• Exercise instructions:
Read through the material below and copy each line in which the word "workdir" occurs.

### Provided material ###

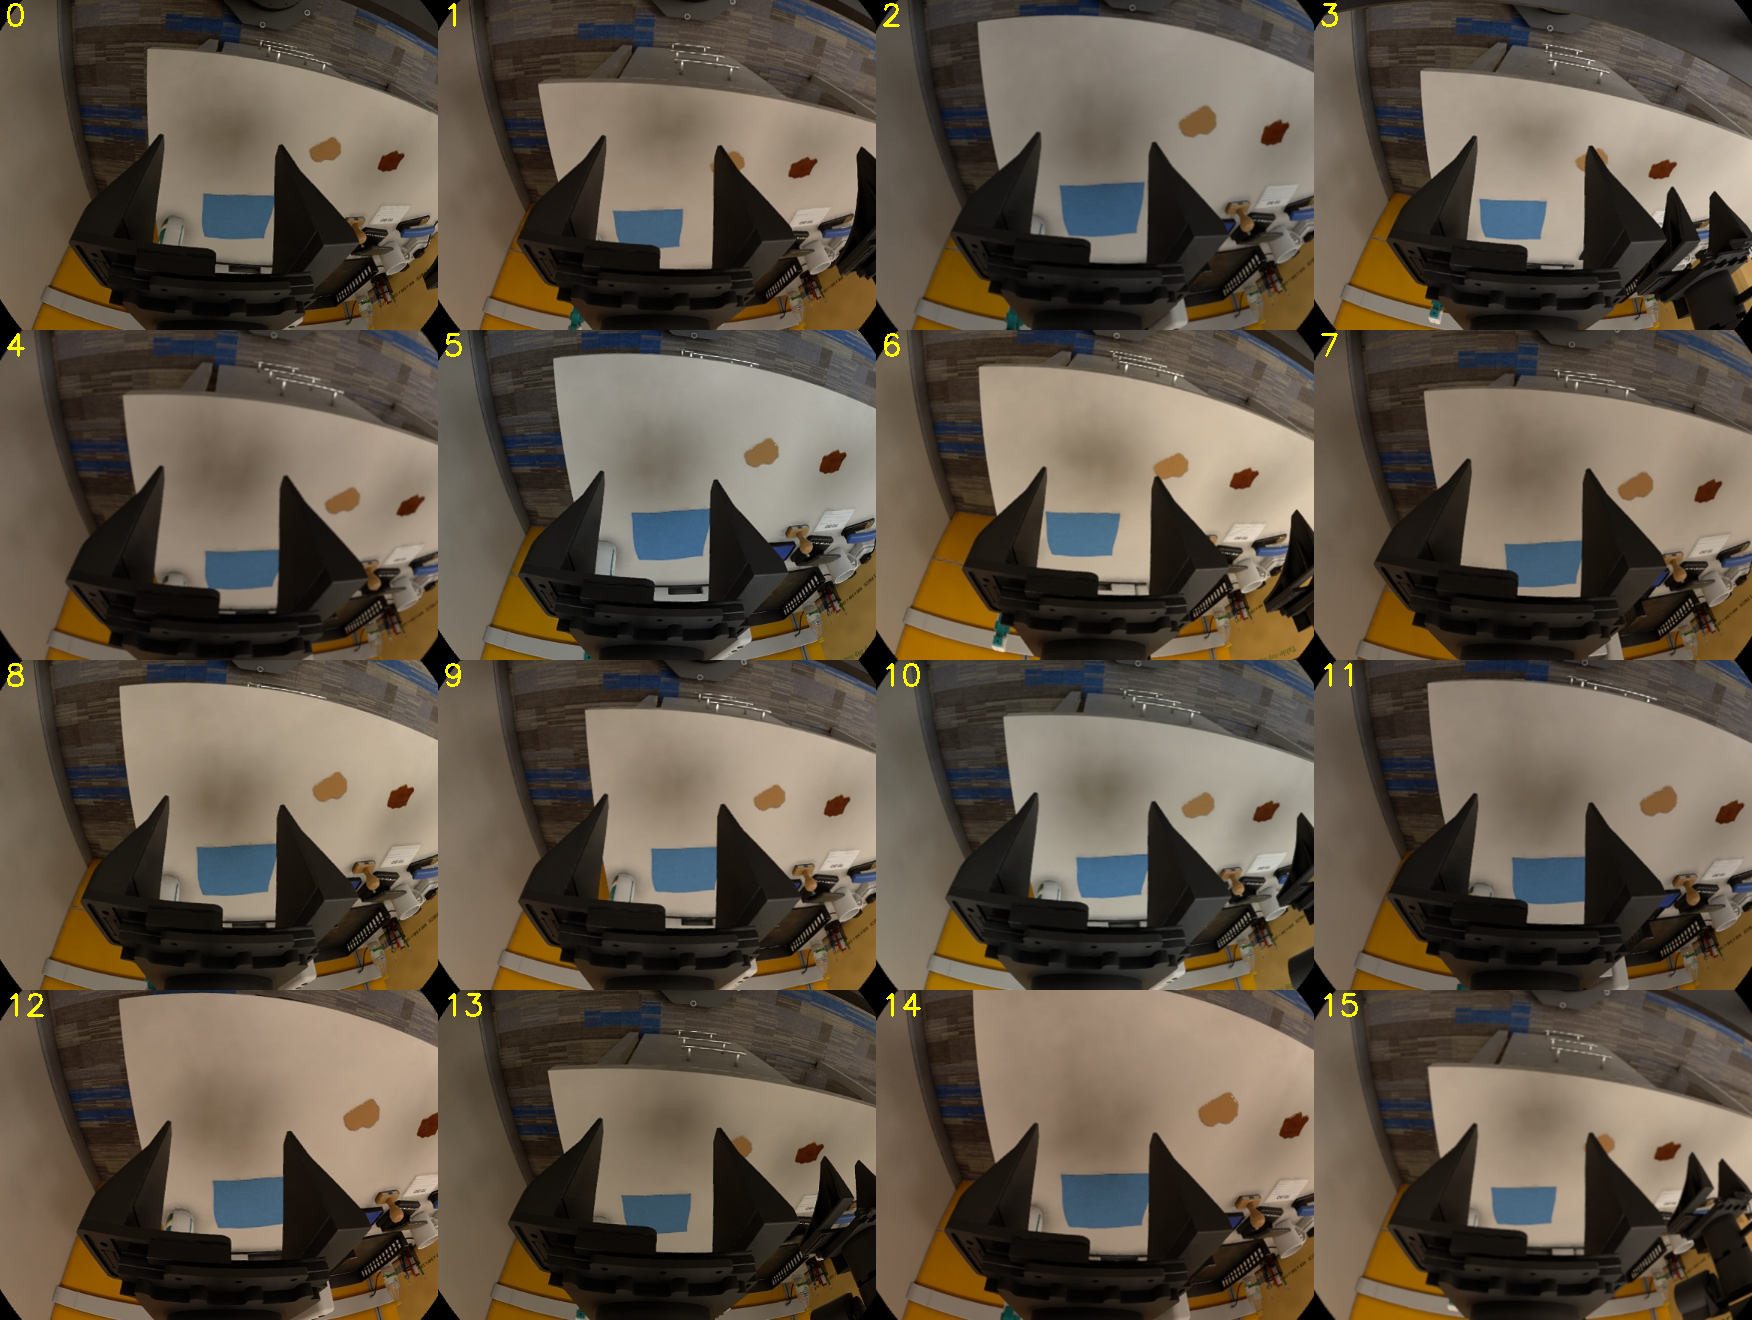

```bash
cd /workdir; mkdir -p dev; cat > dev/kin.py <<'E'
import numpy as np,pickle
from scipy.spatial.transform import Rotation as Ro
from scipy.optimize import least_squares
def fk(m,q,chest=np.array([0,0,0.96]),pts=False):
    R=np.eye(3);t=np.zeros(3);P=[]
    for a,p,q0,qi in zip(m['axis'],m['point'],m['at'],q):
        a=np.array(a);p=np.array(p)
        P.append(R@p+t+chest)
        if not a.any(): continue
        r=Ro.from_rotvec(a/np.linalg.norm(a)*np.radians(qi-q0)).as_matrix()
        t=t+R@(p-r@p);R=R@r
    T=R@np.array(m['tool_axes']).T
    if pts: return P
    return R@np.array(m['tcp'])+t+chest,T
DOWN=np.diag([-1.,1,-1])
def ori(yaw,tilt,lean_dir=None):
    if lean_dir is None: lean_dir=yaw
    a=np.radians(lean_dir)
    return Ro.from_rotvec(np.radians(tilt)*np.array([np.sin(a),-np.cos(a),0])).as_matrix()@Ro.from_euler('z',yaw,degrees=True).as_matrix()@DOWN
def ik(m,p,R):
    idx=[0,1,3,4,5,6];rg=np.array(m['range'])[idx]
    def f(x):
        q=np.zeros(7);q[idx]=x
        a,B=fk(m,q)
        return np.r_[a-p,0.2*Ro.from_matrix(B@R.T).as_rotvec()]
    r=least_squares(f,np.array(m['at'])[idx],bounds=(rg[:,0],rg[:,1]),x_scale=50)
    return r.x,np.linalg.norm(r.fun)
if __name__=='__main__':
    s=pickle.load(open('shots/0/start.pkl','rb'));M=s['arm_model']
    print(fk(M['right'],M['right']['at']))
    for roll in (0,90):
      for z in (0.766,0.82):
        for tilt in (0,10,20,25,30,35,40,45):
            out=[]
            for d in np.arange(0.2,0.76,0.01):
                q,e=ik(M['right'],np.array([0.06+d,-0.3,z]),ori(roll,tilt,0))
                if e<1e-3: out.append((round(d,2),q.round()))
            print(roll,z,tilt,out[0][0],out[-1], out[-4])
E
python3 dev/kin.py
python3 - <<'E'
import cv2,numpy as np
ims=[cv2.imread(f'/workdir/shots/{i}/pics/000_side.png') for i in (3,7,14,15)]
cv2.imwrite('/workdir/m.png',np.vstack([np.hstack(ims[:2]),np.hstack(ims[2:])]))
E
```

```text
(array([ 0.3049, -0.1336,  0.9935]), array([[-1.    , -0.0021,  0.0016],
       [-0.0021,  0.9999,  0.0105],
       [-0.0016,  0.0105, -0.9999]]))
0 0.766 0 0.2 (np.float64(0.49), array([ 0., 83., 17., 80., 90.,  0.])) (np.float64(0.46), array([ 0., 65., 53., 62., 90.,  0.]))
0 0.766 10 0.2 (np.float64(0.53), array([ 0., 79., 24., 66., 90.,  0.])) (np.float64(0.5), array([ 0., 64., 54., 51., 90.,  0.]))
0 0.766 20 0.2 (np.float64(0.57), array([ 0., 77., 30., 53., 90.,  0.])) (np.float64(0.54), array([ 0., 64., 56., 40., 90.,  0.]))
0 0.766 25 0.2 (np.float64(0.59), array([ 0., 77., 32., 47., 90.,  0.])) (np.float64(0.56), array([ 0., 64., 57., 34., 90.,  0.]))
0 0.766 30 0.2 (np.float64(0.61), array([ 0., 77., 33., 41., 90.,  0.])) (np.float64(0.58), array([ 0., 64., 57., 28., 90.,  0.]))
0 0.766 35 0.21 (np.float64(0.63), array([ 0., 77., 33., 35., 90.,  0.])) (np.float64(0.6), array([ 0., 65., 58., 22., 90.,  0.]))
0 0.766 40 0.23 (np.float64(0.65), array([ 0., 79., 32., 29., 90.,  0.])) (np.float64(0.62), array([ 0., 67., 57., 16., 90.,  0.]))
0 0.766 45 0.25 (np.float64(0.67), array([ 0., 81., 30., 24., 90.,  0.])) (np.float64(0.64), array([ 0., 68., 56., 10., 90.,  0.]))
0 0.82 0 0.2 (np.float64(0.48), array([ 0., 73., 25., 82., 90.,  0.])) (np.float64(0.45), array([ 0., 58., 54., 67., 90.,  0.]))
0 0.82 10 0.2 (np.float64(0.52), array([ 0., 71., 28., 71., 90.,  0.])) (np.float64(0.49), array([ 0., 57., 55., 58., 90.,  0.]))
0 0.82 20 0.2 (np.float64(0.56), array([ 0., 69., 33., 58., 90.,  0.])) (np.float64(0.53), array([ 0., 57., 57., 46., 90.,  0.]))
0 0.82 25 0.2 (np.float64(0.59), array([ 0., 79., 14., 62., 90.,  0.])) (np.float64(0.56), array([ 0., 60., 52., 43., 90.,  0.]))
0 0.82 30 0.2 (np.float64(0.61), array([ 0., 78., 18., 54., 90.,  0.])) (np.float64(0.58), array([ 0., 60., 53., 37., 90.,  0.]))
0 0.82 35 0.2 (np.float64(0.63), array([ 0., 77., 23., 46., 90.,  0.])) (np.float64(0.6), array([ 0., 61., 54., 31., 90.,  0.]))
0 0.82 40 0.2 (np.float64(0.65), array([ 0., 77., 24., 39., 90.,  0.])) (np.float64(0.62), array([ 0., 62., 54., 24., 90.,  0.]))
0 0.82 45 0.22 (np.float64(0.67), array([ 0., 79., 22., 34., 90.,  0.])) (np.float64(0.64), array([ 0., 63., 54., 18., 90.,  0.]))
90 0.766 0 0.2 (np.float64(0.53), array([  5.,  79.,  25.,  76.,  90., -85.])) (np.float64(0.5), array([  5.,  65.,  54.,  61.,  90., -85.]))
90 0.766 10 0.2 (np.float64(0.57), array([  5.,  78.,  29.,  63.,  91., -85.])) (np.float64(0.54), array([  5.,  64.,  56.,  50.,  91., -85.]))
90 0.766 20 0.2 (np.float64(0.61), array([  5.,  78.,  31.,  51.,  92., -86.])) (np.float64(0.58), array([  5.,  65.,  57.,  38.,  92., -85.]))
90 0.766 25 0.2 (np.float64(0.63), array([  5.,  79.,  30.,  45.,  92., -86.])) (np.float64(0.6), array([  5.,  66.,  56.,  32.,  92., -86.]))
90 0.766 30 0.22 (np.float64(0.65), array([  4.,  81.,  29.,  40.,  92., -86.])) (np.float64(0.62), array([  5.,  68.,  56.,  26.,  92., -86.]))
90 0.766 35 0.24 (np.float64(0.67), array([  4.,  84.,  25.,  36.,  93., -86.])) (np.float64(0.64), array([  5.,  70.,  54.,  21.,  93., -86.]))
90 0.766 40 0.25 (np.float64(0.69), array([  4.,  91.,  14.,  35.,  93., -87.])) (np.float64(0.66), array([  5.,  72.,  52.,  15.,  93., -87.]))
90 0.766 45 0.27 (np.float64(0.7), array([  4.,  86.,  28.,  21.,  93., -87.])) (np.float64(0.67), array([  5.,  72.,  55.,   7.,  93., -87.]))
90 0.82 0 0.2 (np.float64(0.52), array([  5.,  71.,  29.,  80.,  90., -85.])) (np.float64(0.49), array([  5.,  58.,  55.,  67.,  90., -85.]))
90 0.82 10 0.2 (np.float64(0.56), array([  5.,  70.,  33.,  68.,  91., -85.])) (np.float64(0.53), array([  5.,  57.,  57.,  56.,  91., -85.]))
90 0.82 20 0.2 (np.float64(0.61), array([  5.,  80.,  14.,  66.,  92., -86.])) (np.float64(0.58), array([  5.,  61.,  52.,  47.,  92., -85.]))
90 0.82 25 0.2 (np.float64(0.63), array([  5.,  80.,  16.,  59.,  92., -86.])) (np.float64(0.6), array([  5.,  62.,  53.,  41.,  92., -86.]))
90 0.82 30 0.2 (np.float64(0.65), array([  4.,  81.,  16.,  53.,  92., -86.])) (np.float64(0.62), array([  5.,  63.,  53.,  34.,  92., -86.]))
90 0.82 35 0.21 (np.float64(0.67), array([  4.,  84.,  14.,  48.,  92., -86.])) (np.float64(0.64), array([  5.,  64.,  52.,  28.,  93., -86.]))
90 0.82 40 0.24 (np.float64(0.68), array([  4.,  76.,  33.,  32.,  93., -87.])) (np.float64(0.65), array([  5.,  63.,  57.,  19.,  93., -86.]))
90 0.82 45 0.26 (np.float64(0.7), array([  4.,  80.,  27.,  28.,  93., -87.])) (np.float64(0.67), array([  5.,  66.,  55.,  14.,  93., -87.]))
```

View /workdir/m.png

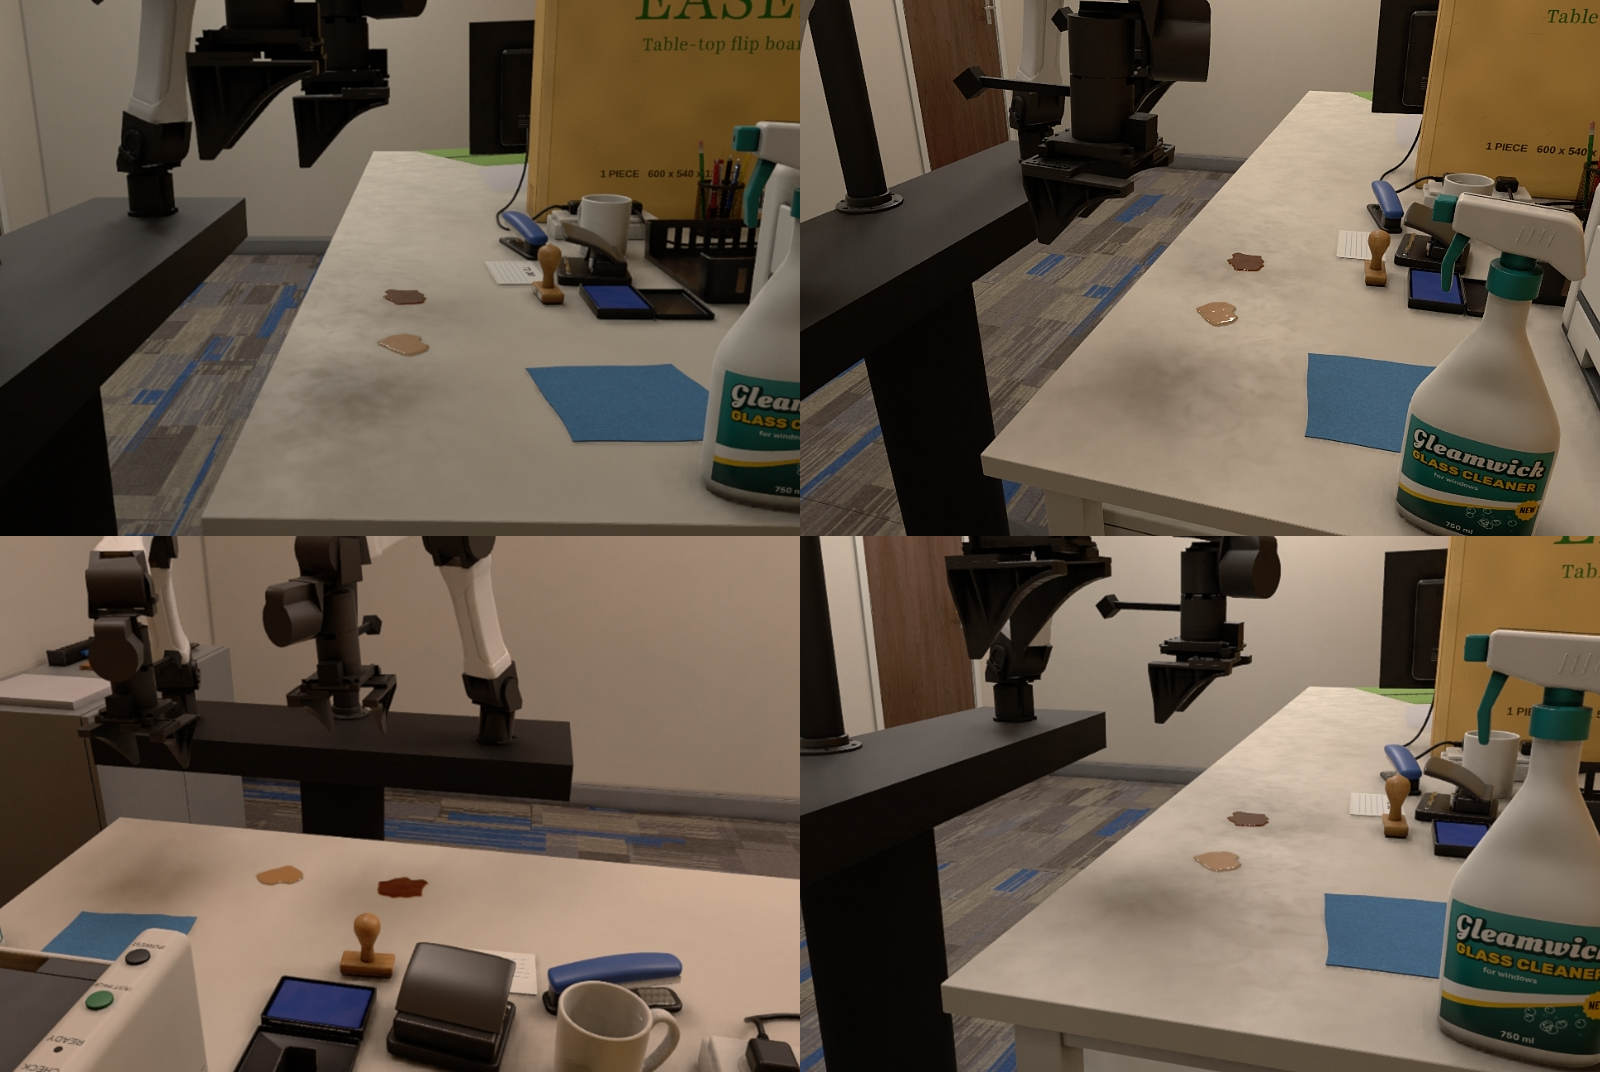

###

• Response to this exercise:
cd /workdir; mkdir -p dev; cat > dev/kin.py <<'E'
ims=[cv2.imread(f'/workdir/shots/{i}/pics/000_side.png') for i in (3,7,14,15)]
cv2.imwrite('/workdir/m.png',np.vstack([np.hstack(ims[:2]),np.hstack(ims[2:])]))
View /workdir/m.png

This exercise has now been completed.